Some of this technology includes Smart Boards, where students can interact with lessons on the screen, and programs formatted around a student’s individual needs, like I-Ready.

Many schools have sets of iPads and laptops— large enough to accommodate an entire class—which allow students to practice at their own pace and master language arts and math
skills. This technology is setting our students up for success in the 21st century.

These days, testing in the lower grades is referred to as assessments, and assessments in reading are no longer a paper and pencil running record.

Instead, technology today helps score students in different areas of reading from phonics and phonemic awareness to nonsense words and the program is called mCLASS:Reading.

Set up for success

One thing is for sure: there has never been a time when parents didn’t worry about their child becoming successful. Standards are higher now than ever before for a student to be considered on grade level. One question parents ask me at conferences each year is, “What can I do to help my child at home?”

Once again, technology is a wonderful tool and the Internet offers websites for students to practice their skills in any subject imaginable. Gone are the days of reading media books to your children. Students today need to read out loud to Mom and Dad. To really master a reading level, students need to comprehend what the story is about.

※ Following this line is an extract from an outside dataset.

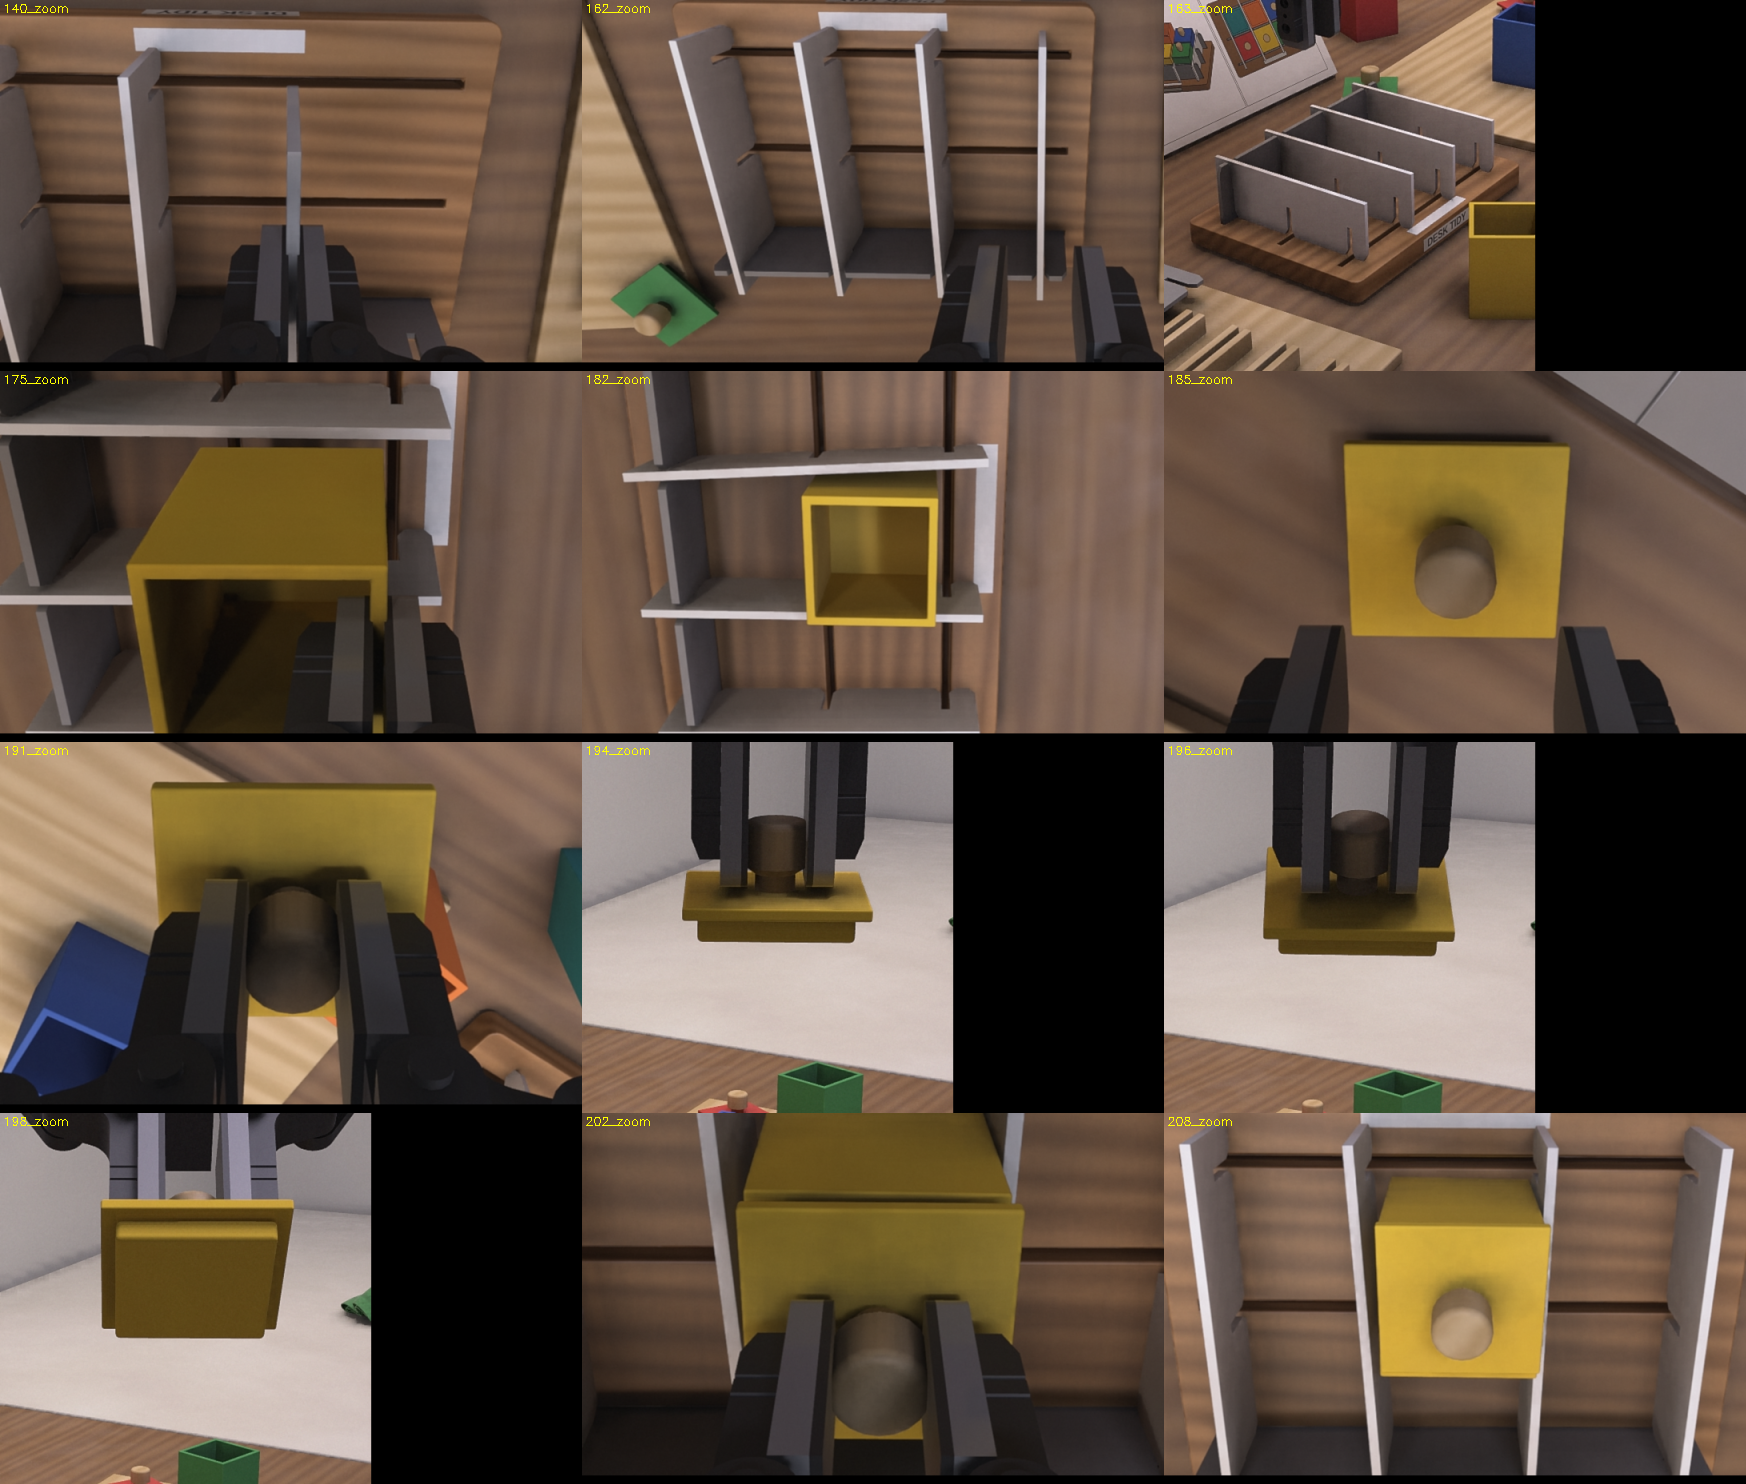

Having them read to you is very important.

In school, students are required to read stories to the teacher and then answer questions independently. Though this skill is hard at first, with time and practice students become more comfortable and confident, but practicing at home helps.

An easy way to do this is to ask questions about the story. This is a crucial thing parents can do to help students prepare for reading assessments and to help their children become better readers.

As we enter 2017, I will be waiting and anticipating, wondering where education will take us next in the New Year.